National Gallery Velázquez Rokeby Venus SY 8423

Two Centuries of Looking: The National Gallery and the Collection It Holds in Trust

An assessment of the collection, its development, and the institution’s plans for its third century

Origins and Founding Principles

The National Gallery came into existence not through the transfer of a royal or princely collection, as was the case with so many of its continental counterparts, but through a parliamentary act of purchase. In 1824, the British government acquired 38 paintings from the heirs of the merchant and collector John Julius Angerstein, and from that modest foundation the collection at Trafalgar Square has grown to encompass more than 2,300 works spanning the mid-thirteenth century to 1900. That the founding collection was assembled from private hands rather than state ownership has shaped the institution’s character in lasting ways: it remains a body held in trust for the public, admission to the permanent collection is free, and private donation accounts for the origin of approximately two-thirds of the works now on display.

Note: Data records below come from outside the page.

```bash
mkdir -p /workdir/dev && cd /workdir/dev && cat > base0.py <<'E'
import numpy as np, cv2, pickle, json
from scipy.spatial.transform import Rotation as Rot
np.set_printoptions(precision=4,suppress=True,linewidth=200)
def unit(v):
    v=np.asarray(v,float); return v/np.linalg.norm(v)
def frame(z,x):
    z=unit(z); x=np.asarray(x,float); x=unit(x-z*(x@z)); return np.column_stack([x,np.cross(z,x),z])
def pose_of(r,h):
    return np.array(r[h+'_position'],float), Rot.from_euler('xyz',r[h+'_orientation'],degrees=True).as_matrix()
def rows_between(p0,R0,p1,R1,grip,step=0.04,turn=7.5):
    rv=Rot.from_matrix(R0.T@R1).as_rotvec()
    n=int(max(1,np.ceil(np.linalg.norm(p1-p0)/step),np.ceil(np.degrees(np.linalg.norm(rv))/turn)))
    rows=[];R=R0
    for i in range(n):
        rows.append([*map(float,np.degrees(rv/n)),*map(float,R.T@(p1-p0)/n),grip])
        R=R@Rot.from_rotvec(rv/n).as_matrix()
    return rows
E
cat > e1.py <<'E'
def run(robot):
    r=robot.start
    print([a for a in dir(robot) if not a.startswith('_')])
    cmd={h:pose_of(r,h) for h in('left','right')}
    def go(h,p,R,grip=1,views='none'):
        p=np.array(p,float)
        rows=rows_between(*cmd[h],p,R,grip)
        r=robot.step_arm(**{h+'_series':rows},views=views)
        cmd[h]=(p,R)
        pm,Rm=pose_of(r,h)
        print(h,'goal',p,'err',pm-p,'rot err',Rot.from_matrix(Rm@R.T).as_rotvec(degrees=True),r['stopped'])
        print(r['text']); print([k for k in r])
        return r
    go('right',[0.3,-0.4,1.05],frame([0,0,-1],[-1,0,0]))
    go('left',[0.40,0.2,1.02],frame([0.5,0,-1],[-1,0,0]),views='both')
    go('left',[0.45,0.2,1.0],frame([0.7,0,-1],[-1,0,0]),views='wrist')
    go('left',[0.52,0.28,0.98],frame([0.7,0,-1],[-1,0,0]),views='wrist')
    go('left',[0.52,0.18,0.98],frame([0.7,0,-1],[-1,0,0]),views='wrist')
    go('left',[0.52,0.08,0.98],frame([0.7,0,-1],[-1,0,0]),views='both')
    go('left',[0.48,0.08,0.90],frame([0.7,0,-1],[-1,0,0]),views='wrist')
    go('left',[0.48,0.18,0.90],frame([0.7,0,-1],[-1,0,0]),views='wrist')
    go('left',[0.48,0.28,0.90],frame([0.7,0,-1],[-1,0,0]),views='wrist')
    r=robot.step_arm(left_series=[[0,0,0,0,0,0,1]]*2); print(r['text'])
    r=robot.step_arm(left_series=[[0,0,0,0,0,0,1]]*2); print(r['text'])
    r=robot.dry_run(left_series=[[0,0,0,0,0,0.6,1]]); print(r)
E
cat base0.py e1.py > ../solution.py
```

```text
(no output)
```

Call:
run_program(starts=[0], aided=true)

The institution’s early directors exercised considerable influence over the shape of the collection. Charles Lock Eastlake, who served as director from 1855 to 1865, made a series of acquisitions in Italy that gave the gallery its strength in early Renaissance painting — a legacy that remains one of the defining characteristics of the collection today. The Sainsbury Wing, which houses the earliest works, contains some of the most significant panels of the Italian and Northern European fourteenth and fifteenth centuries to be found outside their countries of origin. It is in this wing that visitors encounter works by Duccio, the Wilton Diptych attributed to an unknown artist of the International Gothic period, van Eyck’s ‘The Arnolfini Portrait’, and Botticelli alongside Raphael and Leonardo’s ‘The Virgin of the Rocks’.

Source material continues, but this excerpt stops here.